There’s a recurring pattern to accessible design in both the built and virtual environments. First, accessibility is not even a consideration. Then the law makes it a compliance concern. Public and private entities rush to remediate the existing environment. Enterprising people come along with easier ways to retrofit accessibility. Then people begin designing and building for accessibility from the beginning, which is ultimately more cost effective. And as they do so, we discover that it benefits us all.
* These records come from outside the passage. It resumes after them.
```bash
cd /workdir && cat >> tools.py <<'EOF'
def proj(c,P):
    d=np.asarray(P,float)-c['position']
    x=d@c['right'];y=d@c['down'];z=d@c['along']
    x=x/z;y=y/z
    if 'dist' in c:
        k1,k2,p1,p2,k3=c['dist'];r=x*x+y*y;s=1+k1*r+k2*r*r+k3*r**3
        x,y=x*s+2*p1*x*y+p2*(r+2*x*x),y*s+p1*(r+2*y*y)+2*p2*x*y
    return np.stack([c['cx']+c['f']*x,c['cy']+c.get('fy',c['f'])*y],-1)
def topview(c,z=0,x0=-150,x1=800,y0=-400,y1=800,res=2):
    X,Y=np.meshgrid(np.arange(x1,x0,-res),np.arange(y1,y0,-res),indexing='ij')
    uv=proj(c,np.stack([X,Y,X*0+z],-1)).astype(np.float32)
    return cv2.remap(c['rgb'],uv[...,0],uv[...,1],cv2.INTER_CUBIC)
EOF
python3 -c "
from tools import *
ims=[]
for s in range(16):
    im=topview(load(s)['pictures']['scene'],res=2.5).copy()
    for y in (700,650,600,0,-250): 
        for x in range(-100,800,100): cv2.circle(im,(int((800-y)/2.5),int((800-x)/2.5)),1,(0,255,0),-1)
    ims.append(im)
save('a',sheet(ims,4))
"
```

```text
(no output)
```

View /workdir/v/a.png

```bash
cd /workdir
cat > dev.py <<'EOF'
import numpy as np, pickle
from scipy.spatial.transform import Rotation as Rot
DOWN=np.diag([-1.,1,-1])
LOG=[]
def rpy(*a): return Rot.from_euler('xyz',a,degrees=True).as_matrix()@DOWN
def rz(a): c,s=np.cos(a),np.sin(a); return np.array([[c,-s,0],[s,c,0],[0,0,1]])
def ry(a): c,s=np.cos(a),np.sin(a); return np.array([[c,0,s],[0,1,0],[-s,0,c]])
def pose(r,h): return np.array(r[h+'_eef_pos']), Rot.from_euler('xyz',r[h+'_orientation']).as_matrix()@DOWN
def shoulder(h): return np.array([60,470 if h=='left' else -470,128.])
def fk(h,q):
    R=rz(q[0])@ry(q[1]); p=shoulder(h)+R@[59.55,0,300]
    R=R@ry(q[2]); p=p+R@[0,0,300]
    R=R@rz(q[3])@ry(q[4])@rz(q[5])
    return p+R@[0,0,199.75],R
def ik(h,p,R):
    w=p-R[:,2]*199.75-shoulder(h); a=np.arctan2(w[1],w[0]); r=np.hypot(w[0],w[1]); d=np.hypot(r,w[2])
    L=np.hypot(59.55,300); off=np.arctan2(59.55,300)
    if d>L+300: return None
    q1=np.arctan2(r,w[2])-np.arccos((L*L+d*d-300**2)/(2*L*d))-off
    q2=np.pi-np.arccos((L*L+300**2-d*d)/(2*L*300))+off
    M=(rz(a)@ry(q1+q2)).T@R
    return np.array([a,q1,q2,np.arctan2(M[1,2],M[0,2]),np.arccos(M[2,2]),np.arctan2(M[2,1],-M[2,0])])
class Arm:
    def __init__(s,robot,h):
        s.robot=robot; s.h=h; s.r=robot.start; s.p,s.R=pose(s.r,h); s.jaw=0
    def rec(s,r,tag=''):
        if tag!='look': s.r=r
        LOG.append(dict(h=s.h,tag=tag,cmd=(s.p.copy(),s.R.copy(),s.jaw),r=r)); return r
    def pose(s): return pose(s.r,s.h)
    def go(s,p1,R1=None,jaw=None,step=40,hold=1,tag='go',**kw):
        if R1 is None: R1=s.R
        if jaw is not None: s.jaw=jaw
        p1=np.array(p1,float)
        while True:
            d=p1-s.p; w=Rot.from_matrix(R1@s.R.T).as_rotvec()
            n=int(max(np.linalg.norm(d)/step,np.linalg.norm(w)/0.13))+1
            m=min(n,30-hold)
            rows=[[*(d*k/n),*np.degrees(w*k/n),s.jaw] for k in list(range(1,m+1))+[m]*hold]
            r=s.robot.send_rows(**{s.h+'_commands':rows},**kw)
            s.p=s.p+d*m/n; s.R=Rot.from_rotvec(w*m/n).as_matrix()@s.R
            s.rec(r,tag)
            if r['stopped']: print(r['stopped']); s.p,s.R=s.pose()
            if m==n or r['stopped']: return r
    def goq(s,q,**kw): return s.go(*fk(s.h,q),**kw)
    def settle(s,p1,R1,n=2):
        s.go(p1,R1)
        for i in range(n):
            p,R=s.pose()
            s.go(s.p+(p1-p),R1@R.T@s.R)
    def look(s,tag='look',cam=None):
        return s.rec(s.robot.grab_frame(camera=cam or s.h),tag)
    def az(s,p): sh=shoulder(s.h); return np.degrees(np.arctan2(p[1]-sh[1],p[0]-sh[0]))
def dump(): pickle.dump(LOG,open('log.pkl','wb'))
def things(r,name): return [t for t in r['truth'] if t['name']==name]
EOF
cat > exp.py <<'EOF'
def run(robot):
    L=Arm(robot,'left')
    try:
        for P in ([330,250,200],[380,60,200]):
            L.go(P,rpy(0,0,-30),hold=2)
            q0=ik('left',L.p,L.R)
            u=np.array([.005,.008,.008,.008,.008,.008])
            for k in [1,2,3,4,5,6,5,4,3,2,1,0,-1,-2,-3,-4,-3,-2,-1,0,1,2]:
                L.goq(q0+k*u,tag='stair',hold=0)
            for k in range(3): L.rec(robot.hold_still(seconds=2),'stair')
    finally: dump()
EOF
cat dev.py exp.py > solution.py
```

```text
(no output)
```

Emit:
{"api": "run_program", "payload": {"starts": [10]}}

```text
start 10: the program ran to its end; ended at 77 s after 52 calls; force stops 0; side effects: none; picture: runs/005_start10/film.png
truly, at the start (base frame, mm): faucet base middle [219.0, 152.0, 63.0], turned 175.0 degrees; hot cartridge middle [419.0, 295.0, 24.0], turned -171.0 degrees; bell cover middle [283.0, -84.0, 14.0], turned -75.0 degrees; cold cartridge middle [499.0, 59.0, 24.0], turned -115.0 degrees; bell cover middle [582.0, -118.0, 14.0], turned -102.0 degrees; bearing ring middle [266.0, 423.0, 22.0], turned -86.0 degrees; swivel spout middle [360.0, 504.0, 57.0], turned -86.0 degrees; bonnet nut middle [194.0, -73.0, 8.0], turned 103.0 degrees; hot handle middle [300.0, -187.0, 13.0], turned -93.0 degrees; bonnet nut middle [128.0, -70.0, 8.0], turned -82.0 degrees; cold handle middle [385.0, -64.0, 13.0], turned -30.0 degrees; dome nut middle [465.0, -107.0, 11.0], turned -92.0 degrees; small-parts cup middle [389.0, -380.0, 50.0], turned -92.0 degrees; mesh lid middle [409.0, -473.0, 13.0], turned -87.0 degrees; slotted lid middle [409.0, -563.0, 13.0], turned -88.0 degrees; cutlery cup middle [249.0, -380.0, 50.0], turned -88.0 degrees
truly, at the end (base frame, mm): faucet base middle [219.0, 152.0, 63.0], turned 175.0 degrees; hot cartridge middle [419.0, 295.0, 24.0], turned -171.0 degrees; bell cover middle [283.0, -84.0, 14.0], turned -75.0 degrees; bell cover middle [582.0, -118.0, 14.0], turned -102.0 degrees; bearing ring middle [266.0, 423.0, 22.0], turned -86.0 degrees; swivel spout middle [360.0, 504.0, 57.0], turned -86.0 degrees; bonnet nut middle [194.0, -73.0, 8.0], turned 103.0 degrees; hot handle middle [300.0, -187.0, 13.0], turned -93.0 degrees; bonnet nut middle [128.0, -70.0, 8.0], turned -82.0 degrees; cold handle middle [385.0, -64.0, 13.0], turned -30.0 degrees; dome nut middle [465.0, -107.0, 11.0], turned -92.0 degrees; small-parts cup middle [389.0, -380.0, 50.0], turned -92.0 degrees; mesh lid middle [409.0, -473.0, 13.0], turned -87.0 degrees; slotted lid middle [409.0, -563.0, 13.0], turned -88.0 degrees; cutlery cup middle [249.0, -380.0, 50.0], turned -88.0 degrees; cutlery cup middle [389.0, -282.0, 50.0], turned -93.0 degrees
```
Today, this is leading us toward a new paradigm of website design.

Universal Design

First described by architect Ronald Maceuniversal design is “the design and composition of an environment so that it can be accessed, understood and used to the greatest extent possible by all people regardless of their age, size, ability or disability.”

It’s an idea that started in the built environment. Mace’s first book was An Illustrated Handbook of the Handicapped Section of the North Carolina State Building Code, which sought to help architects understand the nation’s first building code for accessibility.

Today, we’re integrating his principles into web design.

The question is no longer: How do we adapt “regular” websites to work better for people with disabilities. Instead, we’re asking: How do we design and build websites that can be “accessed, understood and used to the greatest extent possible by all people”?

The question prompts us to think about extreme users, those whose needs create the greatest challenges to utilizing whatever the website offers. This thinking drives innovation, and that innovation benefits us all.

Consider predictive type for text messages and Google Search, automated subtitles in YouTube and Instagram, and voice assistants like Siri and Alexa. These all began as accessibility innovations designed for extreme users, innovations driven by compliance but now a boon for us all.

The Why of Accessible Web Design

So why do we develop accessible web experiences?

To avoid lawsuits and comply with the ADA? That’s a beginning and important for the survival of any company, though not all that inspiring.

To grow our businesses by better serving what the CDC estimates are the 1 in 4 American adults who have a disability? That takes us beyond surviving to thriving.

To do what’s right for our fellow human beings with disabilities? That’s very important to me.

But I propose a bigger, bolder why. We should build accessible websites because it makes the modern web better for everyone. Companies, organizations, government entities, people with and without disabilities… everyone. Accessible websites are better websites, not only for some but for all.

This should drive us to go beyond the minimum standards of compliance. We should be reaching always to empower more people with all that the Internet has to offer. We should be building a better web that serves all people well. And that’s a vision that should inspire us to try harder every day.